L’Austria fa un passo indietro rispetto alla mappa pubblicata dal governo che rappresentava oltre 600 tra moschee e associazioni islamiche considerate realtà «politiche». La decisione dell’esecutivo presieduto da Sebastian Kurz, noto per le sue posizioni islamofobe, arriva dopo la mobilitazione delle realtà austriache musulmane come l’Islamische Glaubensgemeinschaft in Österreich (IGGiÖ), cioè l’autorità islamica religiosa del Paese, che ha definito la mappa come un mezzo di «potenziale pericolo per la società e l’ordine legale democratico nel paese». Dopo l’attentato di matrice islamista dello scorso novembre, a Vienna la tensione resta alta. Sulla vicenda si sono espressi, oltre alla Turchia di Recep Tayyip Erdogan, anche il Consiglio d’Europa, che ha ribadito come «la mappa abbia un effetto potenzialmente controproducente perché musulmani si sentirebbero stigmatizzati e minacciati dalla pubblicazione di indirizzi e altri dettagli».

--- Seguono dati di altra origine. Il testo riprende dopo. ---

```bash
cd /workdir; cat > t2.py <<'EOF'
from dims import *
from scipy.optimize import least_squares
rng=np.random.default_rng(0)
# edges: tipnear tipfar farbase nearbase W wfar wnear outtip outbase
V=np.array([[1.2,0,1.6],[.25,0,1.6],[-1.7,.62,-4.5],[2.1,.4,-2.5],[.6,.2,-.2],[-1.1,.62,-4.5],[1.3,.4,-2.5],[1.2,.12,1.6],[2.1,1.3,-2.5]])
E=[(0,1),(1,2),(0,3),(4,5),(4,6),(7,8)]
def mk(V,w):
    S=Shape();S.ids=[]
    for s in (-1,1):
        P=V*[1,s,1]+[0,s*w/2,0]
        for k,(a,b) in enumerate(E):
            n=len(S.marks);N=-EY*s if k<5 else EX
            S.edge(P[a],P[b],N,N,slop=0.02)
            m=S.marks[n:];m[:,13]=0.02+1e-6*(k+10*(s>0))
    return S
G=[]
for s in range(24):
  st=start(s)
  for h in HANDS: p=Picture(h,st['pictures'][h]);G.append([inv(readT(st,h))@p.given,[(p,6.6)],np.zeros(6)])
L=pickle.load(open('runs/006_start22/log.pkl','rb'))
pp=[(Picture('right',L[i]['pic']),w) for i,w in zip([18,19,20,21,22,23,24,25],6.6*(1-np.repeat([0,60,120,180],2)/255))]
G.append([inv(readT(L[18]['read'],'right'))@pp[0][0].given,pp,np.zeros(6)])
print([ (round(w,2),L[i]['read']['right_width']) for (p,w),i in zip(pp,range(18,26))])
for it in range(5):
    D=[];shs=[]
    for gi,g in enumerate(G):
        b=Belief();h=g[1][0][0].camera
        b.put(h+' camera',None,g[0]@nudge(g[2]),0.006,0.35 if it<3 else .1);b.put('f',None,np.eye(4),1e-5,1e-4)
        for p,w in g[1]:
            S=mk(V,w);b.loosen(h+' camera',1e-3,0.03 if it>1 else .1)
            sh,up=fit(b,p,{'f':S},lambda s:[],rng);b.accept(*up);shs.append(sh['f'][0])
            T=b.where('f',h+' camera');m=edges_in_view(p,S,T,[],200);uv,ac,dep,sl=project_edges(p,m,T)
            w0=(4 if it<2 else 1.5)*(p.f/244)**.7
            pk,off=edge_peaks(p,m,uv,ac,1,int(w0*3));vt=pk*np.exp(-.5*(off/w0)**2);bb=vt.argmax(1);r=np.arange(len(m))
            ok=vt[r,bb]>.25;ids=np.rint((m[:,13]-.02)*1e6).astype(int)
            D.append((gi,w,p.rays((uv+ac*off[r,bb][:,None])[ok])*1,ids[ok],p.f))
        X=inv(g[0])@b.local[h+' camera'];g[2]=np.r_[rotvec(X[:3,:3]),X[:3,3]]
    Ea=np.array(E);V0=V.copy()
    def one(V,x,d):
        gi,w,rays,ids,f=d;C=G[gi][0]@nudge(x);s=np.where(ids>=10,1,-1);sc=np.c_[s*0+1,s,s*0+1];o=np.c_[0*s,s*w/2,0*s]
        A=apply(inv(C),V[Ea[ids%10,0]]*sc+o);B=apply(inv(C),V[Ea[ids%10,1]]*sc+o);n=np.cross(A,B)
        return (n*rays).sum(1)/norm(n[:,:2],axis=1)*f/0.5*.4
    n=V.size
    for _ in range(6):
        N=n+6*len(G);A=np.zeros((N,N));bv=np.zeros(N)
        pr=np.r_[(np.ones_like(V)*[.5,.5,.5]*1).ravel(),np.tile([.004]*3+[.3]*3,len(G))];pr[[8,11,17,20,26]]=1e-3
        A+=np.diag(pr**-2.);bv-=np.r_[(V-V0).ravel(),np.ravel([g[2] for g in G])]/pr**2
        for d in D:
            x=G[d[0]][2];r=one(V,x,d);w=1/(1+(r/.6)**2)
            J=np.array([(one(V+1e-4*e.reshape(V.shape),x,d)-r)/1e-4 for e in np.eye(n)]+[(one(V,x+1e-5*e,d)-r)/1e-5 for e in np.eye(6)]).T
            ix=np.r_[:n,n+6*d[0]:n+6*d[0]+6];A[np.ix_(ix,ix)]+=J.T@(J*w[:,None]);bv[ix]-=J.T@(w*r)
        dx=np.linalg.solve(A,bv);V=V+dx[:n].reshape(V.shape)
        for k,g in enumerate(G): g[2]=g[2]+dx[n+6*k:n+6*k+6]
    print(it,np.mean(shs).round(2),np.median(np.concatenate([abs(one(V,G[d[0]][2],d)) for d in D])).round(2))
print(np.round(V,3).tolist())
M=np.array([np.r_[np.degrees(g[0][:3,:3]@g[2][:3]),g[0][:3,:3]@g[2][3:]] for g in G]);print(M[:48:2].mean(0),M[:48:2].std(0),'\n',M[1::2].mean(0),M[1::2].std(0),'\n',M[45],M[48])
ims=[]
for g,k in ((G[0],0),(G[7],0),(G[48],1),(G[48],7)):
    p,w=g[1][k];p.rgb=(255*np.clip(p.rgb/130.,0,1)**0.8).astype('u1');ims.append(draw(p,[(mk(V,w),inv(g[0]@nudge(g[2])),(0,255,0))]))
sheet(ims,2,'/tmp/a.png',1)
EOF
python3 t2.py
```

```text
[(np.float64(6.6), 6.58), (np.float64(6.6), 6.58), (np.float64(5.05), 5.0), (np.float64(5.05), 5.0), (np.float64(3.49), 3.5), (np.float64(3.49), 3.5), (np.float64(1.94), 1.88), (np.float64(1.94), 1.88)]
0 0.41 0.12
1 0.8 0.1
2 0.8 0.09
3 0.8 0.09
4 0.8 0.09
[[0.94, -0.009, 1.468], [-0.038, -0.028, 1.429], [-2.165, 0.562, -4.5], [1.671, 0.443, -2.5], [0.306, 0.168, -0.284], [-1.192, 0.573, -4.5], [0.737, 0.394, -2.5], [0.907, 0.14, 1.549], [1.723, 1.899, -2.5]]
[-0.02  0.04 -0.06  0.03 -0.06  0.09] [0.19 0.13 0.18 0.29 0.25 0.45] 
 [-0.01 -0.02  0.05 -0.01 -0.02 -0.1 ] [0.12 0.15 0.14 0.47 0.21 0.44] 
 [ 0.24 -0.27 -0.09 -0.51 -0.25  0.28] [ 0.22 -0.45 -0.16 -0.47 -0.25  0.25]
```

La paura della comunità musulmana austriaca
Gli appartenenti alla comunità musulmana austriaca temono di essere vittime di attacchi islamofobi e razzisti. Dal lancio dell’iniziativa – avvenuta giovedì 2 giugno sul sito del ministero dell’Integrazione presieduto da Susanne Raab, e realizzata dall’Università di Vienna e dal Centro di documentazione dell’Islam politico -, in giro per Vienna sono comparsi cartelli che recitavano: «Attenzione, Islam politico nelle vicinanze». Al momento non si conoscono gli autori del gesto, ma i cartelli hanno ottenuto una larga condivisione soprattutto nei canali dell’estrema destra austriaca. Secondo il Muslim Youth Austria, un’organizzazione giovanile musulmana, la mappa rappresenta un «superamento dei limiti senza precedenti» e ha promesso un’azione legale per far cancellare la mappa dal sito del Ministero dell’Integrazione. «Nell’elenco si trova di tutto, dagli asili nido alle associazioni culturali», denunciano gli attivisti. «Questa connessione è diffamatoria e criminalizzante per tutti gli enti della lista».